A number of different medications are available within this category:
- Dulaglutide – Brand name Trulicity, approved in 2014
- Exenatide – Brand name Bydureon, approved in 2012
- Liraglutide – Brand name Victoza, approved in 2010
- Albiglutide – Brand name Tanzeum, approved in 2014
Control of blood glucose levels can be more difficult over time, and additional measures may be needed. The option of using a combination drug that utilizes different biochemical methods for lowering blood glucose may be a good option for these patients, not only because they utilize different systems, but also because they are more cost effective.
One drug, named Glyxambil, employs both a SGLT-2 inhibitor and a DPP-4 inhibitor to block insulin from going to the kidneys and to increase glucose stored in the liver. Other drugs combine SGLT-2 inhibitors with the older diabetes drug, metformin, for improved blood glucose management. New drugs are being tested continuously to determine that combinations that do the most effective job of managing blood sugar levels.
Many of these drugs are not yet FDA-approved diabetes drugs that are available for physicians to prescribe. Future years will no doubt see a number of new drug combinations to help patients manage their type-2 diabetes.
Common Side Effects From Type-2 Diabetes Drugs
Each type of drug utilizes a different mechanism to achieve the result of reduce glucose levels in the body. This can cause side effects of various kinds that can be serious. Your doctor will monitor your condition and change your medication, if necessary.
- In some cases, the medications involved mechanisms within the liver, and this can result in problems with liver function. Your physician may require periodic liver function tests to ensure that your medications are working correctly and are not producing negative effects.
- Some studies on type-1 diabetes drugs indicate that these drugs can produce cardiovascular effects. Similarly, your physician may have you take additional blood tests or other diagnostic testing to ensure that no negative cardiovascular effects have occurred.
- Some type-2 diabetes medications are associated with an increased risk of bladder cancer. Your physician may advise you to have more frequent tests to ensure that you do not develop tumors in your urinary system.
- Type-2 diabetes drugs are also associated with stomach upset and diarrhea that can occur on an ongoing basis.

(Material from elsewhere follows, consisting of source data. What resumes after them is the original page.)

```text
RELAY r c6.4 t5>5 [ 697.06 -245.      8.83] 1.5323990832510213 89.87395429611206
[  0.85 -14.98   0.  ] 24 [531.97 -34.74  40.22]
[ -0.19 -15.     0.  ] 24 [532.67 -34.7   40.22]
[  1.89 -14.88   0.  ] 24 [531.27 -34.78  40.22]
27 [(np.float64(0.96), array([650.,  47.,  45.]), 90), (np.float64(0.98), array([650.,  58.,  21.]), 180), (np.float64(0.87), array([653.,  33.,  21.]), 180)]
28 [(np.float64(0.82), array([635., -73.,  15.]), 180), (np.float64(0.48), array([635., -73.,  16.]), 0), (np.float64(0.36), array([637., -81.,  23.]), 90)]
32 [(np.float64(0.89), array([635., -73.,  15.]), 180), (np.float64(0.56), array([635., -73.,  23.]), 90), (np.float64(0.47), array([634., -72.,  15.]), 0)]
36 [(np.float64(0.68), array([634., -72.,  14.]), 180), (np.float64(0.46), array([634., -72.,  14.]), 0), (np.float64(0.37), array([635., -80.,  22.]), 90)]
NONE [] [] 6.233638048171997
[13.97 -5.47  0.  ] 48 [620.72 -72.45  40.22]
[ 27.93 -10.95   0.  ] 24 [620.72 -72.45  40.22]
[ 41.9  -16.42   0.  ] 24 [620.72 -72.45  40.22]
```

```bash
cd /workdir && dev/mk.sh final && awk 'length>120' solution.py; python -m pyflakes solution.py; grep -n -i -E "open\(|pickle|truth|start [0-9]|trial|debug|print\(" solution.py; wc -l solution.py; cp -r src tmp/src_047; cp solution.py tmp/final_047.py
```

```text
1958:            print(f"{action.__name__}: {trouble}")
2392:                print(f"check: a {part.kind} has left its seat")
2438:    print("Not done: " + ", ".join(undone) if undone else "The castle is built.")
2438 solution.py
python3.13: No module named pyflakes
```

If you are having these symptoms, consult with your doctor.
- Some drugs can also cause minor skin problems, such as rashes and hives. If you are troubled with these conditions, bring them to the attention of your doctor.
Type-2 diabetes can worsen over time, requiring changes in medication to ensure good control of glucose levels. The larger number of drug choices to manage blood glucose allows today’s patients an opportunity to live a longer, healthier life, free of the serious medical complications that can occur with type-2 diabetes. Talk to your doctor about the new diabetes drugs that are available for treatment of type-2 diabetes to determine which one best fits your needs.
Regardless of what medical course of action your doctor prescribes, it’s crucial that you take steps to manage your diet and live a healthy lifestyle. Often these factors play a huge role in the disease. Try to exercise – even adding modest exercise to your daily routine can help if you have been living a more sedentary life. And watch the sugar, especially the sneaky sugars that lie in even “healthy” food. Did you know, for example, that a cantaloupe has 43g of sugar?! That’s as much as 3 servings of ice cream!